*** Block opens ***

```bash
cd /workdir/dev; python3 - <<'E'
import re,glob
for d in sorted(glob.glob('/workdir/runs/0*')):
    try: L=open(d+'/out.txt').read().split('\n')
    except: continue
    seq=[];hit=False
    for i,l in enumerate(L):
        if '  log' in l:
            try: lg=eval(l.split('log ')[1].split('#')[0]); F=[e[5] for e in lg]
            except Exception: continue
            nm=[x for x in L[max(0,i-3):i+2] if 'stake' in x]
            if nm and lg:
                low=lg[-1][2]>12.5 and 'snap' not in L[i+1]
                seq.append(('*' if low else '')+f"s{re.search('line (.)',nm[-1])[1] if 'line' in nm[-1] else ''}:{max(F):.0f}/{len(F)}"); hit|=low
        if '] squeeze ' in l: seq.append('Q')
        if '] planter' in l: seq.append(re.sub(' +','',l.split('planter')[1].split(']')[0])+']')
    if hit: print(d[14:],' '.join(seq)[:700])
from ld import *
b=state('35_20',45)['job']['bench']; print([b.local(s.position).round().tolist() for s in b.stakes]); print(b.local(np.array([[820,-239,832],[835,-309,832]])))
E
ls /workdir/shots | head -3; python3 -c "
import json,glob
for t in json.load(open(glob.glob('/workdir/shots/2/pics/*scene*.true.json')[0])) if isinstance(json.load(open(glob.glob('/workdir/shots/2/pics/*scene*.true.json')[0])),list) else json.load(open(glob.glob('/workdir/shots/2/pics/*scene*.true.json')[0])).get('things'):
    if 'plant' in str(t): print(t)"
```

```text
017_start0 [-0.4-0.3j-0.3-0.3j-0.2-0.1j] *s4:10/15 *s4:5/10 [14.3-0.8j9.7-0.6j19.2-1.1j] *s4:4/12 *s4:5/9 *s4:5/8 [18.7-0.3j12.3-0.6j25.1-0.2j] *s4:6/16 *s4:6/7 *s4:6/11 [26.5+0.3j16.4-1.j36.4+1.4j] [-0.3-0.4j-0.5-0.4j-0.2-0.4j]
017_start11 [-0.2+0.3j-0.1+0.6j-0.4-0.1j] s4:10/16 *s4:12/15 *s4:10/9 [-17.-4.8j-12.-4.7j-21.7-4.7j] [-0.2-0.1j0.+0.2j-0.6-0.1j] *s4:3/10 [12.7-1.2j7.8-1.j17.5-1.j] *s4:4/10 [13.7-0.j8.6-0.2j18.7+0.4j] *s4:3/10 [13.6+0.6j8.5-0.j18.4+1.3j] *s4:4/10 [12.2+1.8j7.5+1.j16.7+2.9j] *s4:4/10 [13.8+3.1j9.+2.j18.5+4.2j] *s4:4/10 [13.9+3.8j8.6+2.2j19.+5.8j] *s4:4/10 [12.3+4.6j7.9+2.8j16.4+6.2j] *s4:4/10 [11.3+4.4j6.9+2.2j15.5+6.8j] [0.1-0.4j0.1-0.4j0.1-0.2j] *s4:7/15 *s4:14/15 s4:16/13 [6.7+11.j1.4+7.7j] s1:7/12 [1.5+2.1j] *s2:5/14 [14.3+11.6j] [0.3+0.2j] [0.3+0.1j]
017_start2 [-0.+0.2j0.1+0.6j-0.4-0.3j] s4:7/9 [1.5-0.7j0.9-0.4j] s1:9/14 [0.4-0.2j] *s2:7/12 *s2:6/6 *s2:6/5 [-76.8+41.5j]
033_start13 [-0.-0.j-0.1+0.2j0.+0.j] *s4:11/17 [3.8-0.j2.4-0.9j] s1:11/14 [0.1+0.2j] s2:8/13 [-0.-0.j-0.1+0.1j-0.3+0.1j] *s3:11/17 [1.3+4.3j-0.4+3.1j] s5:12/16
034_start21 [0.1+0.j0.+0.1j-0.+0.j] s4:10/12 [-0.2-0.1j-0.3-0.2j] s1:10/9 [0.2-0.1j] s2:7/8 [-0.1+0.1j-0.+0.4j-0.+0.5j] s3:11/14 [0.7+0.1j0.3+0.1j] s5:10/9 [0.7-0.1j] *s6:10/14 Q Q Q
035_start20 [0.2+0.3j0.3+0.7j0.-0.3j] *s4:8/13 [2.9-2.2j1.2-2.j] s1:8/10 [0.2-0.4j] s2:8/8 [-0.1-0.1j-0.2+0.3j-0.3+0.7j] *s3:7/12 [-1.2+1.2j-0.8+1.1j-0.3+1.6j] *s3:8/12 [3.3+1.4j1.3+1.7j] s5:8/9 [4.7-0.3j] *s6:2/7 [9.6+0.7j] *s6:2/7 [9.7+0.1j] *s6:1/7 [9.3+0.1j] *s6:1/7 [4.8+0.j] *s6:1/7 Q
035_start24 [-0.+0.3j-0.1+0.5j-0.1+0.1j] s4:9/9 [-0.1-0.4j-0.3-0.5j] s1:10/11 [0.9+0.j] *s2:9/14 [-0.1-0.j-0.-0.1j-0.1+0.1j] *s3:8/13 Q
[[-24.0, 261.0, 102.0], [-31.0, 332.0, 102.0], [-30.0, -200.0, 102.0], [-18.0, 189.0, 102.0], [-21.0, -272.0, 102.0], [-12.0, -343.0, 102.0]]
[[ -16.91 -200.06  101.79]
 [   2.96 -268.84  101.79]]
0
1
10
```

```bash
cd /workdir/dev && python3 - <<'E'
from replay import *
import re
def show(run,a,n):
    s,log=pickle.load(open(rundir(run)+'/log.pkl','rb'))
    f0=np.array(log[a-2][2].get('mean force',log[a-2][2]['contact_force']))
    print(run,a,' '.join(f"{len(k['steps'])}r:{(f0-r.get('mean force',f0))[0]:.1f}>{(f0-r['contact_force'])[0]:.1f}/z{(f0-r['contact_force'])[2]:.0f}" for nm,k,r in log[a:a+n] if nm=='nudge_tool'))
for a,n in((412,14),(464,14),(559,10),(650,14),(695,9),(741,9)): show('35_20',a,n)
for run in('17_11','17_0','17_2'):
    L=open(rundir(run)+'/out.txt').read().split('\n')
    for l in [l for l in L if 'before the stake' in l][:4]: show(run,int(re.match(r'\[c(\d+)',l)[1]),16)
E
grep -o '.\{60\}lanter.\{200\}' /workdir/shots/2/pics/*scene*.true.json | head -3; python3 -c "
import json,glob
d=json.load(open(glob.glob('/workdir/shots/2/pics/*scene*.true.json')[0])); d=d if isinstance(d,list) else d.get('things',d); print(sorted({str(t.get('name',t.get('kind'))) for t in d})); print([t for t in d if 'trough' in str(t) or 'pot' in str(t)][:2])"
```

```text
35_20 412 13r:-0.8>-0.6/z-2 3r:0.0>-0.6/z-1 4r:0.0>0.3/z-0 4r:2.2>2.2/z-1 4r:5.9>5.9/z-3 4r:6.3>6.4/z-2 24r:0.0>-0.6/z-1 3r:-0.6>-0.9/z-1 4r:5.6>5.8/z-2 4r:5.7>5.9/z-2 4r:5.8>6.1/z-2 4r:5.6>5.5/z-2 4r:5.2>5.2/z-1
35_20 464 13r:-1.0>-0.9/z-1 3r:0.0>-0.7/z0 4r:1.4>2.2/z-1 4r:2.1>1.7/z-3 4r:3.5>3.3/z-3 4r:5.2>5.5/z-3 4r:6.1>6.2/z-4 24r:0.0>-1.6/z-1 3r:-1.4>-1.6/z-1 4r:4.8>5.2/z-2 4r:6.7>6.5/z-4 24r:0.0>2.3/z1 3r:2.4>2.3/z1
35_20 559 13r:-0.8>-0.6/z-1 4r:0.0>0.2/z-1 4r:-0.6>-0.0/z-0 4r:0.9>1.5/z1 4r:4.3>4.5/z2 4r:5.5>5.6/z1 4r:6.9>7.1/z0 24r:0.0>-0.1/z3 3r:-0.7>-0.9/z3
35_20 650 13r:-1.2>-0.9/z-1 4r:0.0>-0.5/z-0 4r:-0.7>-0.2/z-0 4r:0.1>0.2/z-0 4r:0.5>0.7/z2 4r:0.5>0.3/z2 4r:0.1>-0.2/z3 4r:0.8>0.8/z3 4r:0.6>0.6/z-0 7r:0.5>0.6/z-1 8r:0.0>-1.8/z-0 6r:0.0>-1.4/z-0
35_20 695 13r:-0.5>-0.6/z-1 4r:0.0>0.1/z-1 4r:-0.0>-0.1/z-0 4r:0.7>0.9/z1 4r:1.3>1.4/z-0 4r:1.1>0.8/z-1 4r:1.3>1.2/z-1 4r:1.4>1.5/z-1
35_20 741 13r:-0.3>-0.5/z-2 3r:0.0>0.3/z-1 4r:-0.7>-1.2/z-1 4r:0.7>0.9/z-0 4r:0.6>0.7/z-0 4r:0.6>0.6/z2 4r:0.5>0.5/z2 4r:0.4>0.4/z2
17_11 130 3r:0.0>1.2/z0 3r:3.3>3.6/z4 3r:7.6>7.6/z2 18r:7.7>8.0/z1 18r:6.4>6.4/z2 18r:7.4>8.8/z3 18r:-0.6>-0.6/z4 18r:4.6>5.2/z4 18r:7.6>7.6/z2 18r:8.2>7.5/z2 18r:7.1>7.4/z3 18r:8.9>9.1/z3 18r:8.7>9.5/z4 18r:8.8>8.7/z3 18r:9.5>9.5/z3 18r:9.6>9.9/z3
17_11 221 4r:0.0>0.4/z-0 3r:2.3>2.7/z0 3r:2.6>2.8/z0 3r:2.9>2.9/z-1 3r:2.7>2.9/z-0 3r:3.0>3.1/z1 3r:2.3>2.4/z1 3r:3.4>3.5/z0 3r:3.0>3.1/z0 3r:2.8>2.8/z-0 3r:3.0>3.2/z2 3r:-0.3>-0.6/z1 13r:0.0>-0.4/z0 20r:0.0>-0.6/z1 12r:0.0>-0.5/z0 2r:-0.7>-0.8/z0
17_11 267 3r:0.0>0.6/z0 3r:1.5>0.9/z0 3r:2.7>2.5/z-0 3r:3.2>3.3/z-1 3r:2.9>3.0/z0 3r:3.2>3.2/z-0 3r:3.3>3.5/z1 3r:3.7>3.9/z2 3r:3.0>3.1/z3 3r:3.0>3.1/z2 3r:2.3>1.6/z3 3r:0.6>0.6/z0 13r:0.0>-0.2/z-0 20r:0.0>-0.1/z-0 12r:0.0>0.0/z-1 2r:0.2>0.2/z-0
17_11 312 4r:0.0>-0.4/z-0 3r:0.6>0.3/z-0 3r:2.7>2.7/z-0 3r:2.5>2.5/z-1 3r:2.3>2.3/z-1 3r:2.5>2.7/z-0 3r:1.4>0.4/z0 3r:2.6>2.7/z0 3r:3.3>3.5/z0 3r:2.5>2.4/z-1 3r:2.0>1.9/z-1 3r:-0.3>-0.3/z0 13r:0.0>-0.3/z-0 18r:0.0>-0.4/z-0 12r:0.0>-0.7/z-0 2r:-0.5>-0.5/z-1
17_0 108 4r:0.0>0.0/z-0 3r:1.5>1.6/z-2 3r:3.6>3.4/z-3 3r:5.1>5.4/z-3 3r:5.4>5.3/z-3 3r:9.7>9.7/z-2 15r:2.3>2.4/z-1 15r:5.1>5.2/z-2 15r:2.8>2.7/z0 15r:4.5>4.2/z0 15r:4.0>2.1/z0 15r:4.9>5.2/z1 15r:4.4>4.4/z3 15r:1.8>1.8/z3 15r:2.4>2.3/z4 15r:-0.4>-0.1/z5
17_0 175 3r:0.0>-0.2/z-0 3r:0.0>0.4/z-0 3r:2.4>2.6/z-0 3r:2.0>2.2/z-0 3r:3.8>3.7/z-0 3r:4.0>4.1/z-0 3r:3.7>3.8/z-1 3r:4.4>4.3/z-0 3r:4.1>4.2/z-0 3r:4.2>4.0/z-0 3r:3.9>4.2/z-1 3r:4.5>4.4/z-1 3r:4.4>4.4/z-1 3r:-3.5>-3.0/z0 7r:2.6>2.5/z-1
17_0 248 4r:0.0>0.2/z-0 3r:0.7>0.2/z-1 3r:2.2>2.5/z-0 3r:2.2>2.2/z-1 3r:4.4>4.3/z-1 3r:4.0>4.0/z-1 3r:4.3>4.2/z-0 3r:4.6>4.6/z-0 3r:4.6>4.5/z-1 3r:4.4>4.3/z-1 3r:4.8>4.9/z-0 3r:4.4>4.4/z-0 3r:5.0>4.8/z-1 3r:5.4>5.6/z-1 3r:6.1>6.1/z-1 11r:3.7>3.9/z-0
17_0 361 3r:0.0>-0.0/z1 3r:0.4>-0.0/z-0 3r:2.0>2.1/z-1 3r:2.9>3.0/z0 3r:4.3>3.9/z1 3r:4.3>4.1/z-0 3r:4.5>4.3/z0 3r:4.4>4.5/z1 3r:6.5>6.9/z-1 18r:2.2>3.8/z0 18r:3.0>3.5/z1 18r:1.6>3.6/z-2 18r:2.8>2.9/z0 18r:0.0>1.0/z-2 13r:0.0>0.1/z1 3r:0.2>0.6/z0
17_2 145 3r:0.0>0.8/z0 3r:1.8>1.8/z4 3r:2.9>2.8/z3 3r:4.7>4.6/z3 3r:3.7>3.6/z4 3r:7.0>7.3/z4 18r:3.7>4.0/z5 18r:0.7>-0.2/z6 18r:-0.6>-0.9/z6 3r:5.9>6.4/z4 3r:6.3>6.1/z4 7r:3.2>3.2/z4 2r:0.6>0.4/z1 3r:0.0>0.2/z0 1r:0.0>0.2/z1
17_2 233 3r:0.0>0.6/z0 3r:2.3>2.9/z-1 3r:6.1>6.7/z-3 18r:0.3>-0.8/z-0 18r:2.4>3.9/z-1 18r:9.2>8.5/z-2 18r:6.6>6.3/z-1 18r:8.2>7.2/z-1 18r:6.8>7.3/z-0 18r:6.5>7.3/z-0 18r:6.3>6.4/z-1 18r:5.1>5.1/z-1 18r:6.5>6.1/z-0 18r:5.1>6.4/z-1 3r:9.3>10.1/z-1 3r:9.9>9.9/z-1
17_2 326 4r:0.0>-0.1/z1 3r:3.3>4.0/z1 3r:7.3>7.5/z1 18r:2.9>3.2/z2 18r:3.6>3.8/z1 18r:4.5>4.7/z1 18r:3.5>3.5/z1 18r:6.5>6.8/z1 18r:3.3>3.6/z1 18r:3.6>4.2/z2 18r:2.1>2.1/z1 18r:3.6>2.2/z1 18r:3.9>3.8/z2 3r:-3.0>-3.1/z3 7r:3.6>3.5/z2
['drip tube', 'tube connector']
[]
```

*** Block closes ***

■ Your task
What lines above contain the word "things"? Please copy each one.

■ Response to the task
for t in json.load(open(glob.glob('/workdir/shots/2/pics/*scene*.true.json')[0])) if isinstance(json.load(open(glob.glob('/workdir/shots/2/pics/*scene*.true.json')[0])),list) else json.load(open(glob.glob('/workdir/shots/2/pics/*scene*.true.json')[0])).get('things'):
d=json.load(open(glob.glob('/workdir/shots/2/pics/*scene*.true.json')[0])); d=d if isinstance(d,list) else d.get('things',d); print(sorted({str(t.get('name',t.get('kind'))) for t in d})); print([t for t in d if 'trough' in str(t) or 'pot' in str(t)][:2])"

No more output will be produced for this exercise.